Largent80 wrote:Scott, which synthetic oil do you think is best?
Mobil 1 is by far the best-formulated synthetic passenger car motor oil for gasoline engines available on planet Earth. It is factory-fill for the Corvette and has been so for the last 15 years. Mobil 1 formulates their product to exceed the performance standards of every engine oil on the market, including those found in the racing market, like Red-Line, Torco, or Royal Purple (which I wouldn't put in my worst enemy's lawn mower). A close second would be the Pennzoil Ultra product line.
When it comes to diesel engines and, more-specifically, the new clean-burning late-models that use advanced EGR systems, the Shell Rotella T6 synthetic 5w40 is hands-down the best. The technology employed in the additive package alone cost them several million dollars to develop. No engine oil has been tested as extensively as the Rotella product line, and there is simply nothing that comes close to the level of protection it provides.

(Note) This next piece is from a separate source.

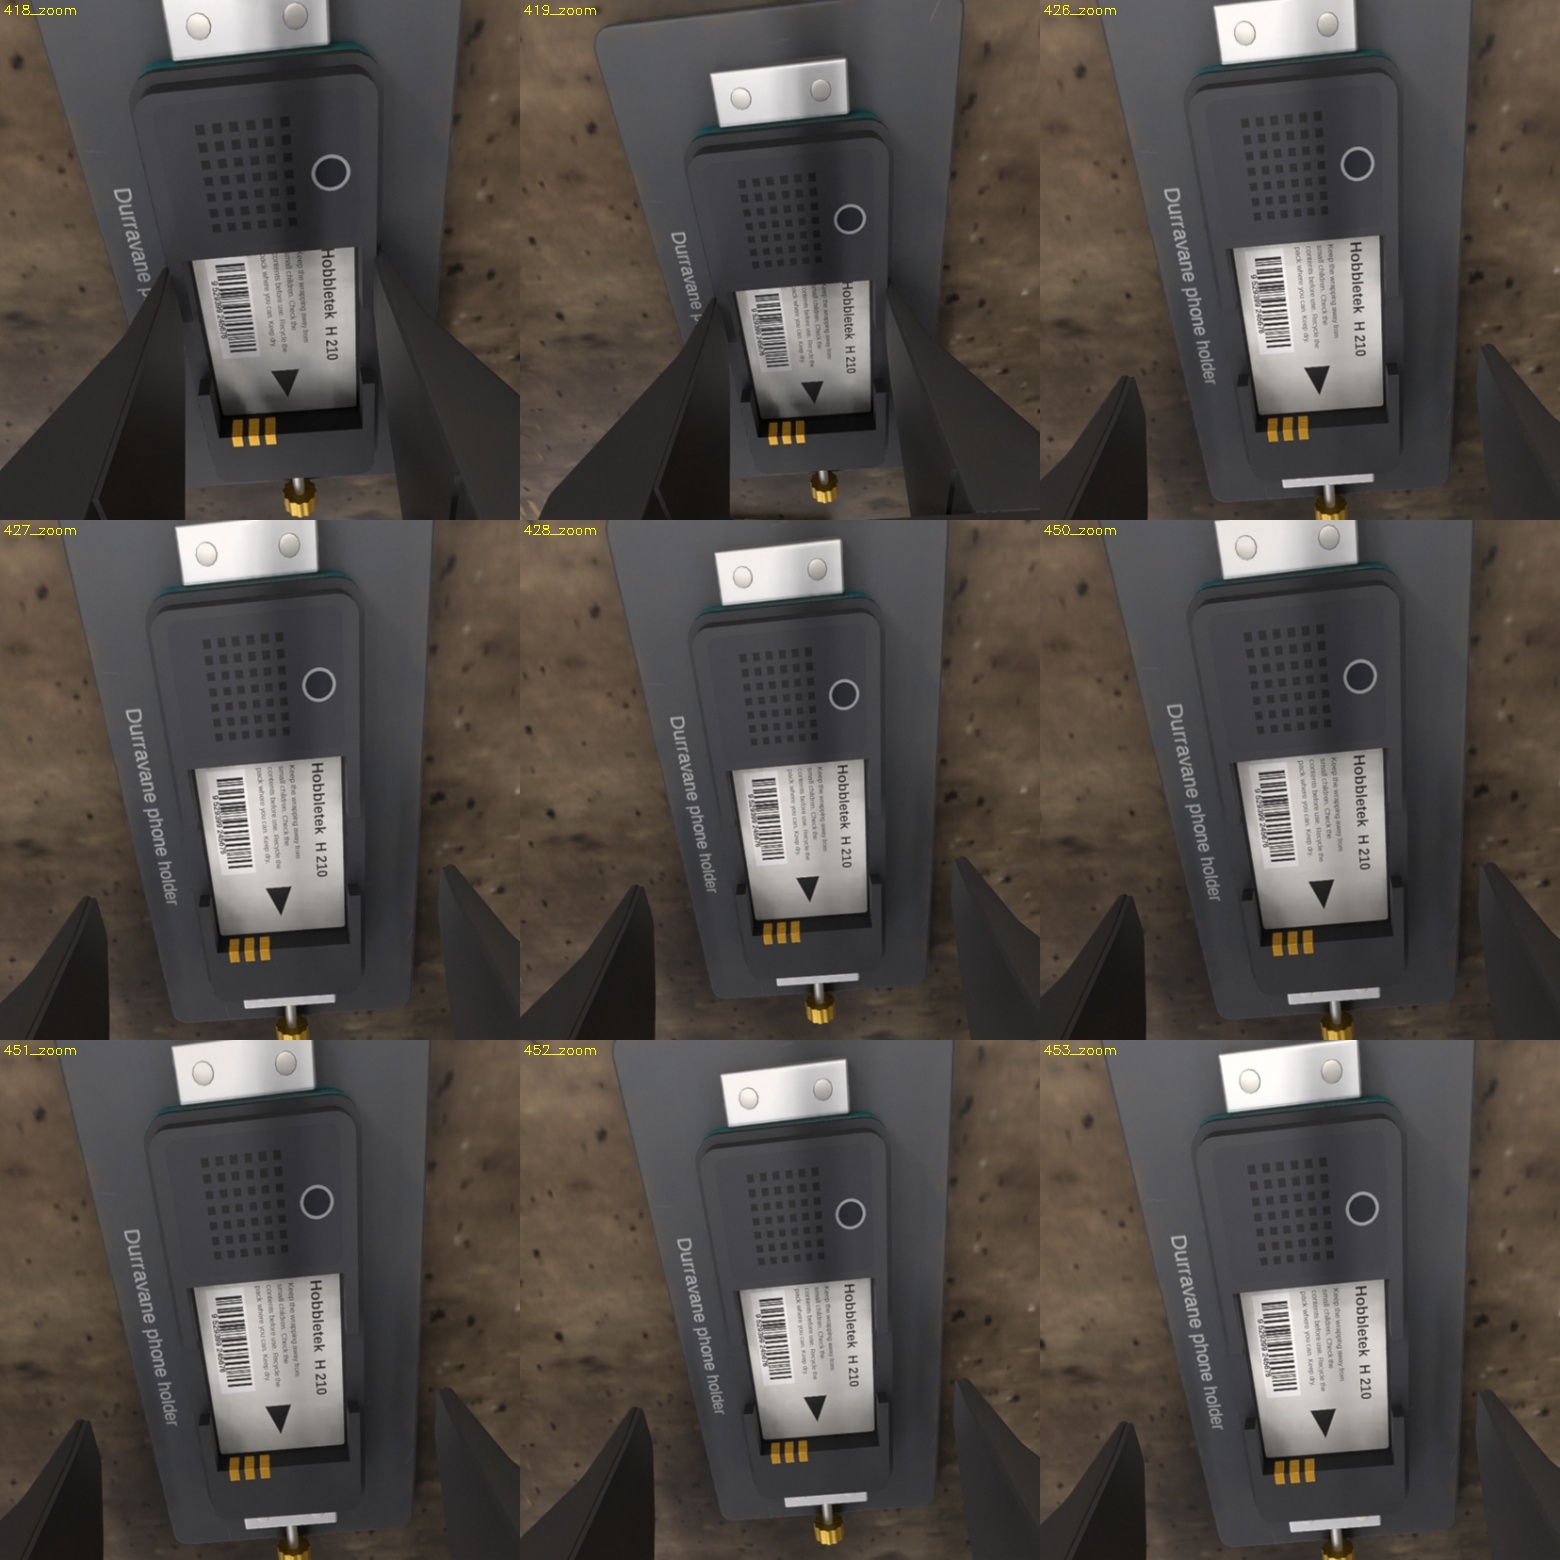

The thing about synthetic base oils that most people are unaware of, is that today's engine oils marketed as synthetic contain no true synthetic oil, or poly alpha olefins at all. Rather, highly-refined petroleum group III base stocks are put through a hydro-treating process using a catalyst which creates a base stock which duplicates the performance properties of a true synthetic oil. These newer base stocks can be called synthetic because Castrol won a court battle arguing that since this refinement process is technically a "synthesis", and the resulting product does the same thing, it can marketed as synthetic. Since PAO synthetics must be blended with esters to prevent attacking the seals in an engine, the cost to blend a true synthetic exceeds that of using highly-refined group III's. So, oil manufacturers have switched base stocks to the group III and group IV in order to make the bottom line work.
Mobil 1 is the only oil formulation I am aware of which still uses a proprietary tri-synthetic formulation that includes a true Poly Alpha Olefin component.
Another thing, for those that think that a synthetic oil protects an engine longer than a conventional oil, you are very, very wrong. Sorry. Regardless of what oil is used in an engine, the exact same combustion by-products are produced by that engine and are entrained in that oil in the same way. Un-burnt fuel, moisture, soot, dirt (silicates), etc. find their way into engine oil as the engine runs, that is what makes it get dirty. Additives in oil contain detergents and dispersants which surround the molecules of contamination and hold them in suspension until the oil is drained. Because these additives do not replenish themselves they are sacrificial to the process. Thus, there is a limit to how much contamination can be collected and kept from forming a deposit. All engine oils, synthetic or conventional, contain the same type of detergents and dispersants and they perform the same regardless of the base stock they are blended with. If you extend your oil drain interval, you are subjecting the inside of your engine to deposits like sludge and varnish which encapsulate water leading to corrosion and formation of acids.
Engine oil should be changed at a point in its life during which time all of the additives in the formulation are still doing their jobs. Additionally, laboratory testing has shown that the average engine holds 10-15% of the dirty oil inside during an oil change. This means that the moment you start your engine after the oil change, your fresh oil is being contaminated by what you just drained out. Laboratory testing has also shown that the point at which the additive packages start to lose the battle is 4500 miles. Me? I change my oil at 3500 miles. A good balance of cost vs. protection. This holds true across the board, gas or diesel.
Sorry for the novel, I'm passionate.